Лимонов отважно пытался как‑то разрядить ситуацию, но пьяный Дугин твердил не переставая: «Что у вас общего с этими посредственностями? Зачем вы общаетесь с этим дерьмом?» — пока обозлившийся Лимонов не выпалил: «А вы зачем?» — и тогда Дугин еще больше разозлился. Подоспевший Проханов, организатор этого вечера, едва сумел погасить скандал.

Прежде Лимонов не был знаком с Дугиным, но это столкновение послужило началом дружбы. Вместе они займутся весьма экзотическим проектом — создадут партию национал-большевиков. Лимонову приглянулось мощное физическое сложение Дугина в сочетании с некоторым изяществом: он был крупный, «с обильными ляжками», но передвигался мелкими шажками, выделывая балетные па, «неуместные для массивной фигуры этого молодого человека».

Они ушли с того вечера очень пьяные. На Тверском бульваре Дугин спьяну ударил ногой по задней фаре машины, повернувшей слишком близко к ним. Автомобиль с пронзительным скрежетом затормозил, выскочил водитель и наставил на Дугина пистолет. В одно мгновение ситуация сделалась смертельно опасной, но Дугина, казалось, это лишь забавляло. Водитель явно умел обращаться с оружием. Лимонов, не зная, что делать, взирал на Дугина, а тот вдруг воскликнул:

— А я — Эдуард Лимонов! — И пьяно улыбнулся.

Водитель слегка опешил, но имени Лимонова он явно никогда не слыхал. Тут сам Лимонов выступил вперед: — Вообще‑то, Лимонов — это я. Мой друг не хотел... извините нас.

Водитель наконец опустил пистолет, плюнул и, выругавшись, сел в машину и уехал.

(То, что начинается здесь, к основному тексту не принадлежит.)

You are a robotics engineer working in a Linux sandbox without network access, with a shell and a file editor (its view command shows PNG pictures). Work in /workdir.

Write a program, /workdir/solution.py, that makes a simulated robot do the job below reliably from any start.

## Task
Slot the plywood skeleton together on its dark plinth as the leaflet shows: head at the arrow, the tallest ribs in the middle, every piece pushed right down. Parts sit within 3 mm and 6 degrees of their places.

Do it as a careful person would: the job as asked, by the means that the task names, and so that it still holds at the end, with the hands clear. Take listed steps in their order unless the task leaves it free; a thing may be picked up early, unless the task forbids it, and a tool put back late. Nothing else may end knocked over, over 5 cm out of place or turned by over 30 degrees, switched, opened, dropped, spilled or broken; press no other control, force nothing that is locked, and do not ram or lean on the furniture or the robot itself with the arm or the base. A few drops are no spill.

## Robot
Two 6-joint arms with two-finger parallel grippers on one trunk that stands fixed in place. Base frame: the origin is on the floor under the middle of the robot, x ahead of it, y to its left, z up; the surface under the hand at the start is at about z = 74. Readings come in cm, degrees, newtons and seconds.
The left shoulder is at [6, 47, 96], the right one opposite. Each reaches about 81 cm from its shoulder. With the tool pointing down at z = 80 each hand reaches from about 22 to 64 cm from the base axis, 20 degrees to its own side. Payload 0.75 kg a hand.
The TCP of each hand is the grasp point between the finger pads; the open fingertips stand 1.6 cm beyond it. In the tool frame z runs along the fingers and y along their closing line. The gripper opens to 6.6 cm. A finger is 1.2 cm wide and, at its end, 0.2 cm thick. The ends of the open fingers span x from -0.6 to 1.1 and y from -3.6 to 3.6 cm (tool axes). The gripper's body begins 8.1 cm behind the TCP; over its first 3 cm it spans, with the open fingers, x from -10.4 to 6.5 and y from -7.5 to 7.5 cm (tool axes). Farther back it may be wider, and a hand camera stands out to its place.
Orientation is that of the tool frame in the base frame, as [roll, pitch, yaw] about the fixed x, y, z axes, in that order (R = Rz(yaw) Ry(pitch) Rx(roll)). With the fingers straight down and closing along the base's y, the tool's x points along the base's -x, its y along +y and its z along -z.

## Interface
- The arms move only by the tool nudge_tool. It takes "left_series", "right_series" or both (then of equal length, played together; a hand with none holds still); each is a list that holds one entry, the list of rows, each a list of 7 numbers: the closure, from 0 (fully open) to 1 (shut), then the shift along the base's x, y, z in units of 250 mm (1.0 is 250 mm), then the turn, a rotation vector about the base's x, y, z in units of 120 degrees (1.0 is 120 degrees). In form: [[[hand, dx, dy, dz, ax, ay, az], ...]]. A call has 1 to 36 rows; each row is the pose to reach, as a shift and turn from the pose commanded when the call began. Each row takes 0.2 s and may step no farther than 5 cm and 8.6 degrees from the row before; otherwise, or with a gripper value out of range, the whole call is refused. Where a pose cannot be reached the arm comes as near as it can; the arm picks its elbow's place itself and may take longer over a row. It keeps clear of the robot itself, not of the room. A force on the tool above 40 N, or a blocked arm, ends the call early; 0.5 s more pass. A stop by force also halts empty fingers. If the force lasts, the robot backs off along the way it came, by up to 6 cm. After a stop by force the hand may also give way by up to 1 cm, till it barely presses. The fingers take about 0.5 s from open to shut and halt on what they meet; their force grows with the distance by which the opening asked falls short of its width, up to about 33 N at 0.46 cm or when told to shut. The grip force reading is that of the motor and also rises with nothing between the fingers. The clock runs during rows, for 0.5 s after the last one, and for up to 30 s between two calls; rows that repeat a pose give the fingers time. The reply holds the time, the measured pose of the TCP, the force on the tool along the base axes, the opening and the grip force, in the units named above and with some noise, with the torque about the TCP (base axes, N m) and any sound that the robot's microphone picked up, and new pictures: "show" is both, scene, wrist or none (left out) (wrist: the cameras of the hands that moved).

Лимонов не первый, кому пришлось столкнуться с пьянством Дугина и с его ужасным характером — «преувеличенными эмоциями», как назвал это Лимонов. И его пьянство, по мнению Лимонова, было «маленькое пятнышко на репутации философа — только и всего. Даже и не пятнышко, если разглядеть образ Дугина в русской традиции». Ведь и правда, для русского философа злоупотребление алкоголем — практически обязательное профессиональное требование. Дугин и Лимонов мгновенно прониклись друг к другу симпатией и следующие пять лет были неразлучны.

Через год после этой встречи, в мае 1993 года, Лимонов, как он рассказывает, вернулся после сражений в Книнской Краине, поблизости от Сараева, и решил, что настало время создать собственную радикальную националистическую партию Национал-большевистский фронт при участии подростковой банды из московского пригорода. Эксперимент закончился фарсом: его банда побила своих же союзников из зюгановского Союза коммунистической молодежи. «Стало ясно, что придется начинать все сначала, с нуля», — писал Лимонов в автобиографии. Тут он вспомнил про Дугина, связался с ним, и хотя Дугин после тяжелого опыта с «Памятью» поклялся не иметь больше дела с политикой, теперь из расположения к Лимонову он решился попробовать снова.

В июне они объявили о создании Национал-большевистского фронта — всего за три месяца до того, как конституционный кризис, противостояние между Ельциным и Госдумой, едва не закончился гражданской войной.

*НБП признана судом экстремистской организацией и ее деятельность запрещена на территории РФ.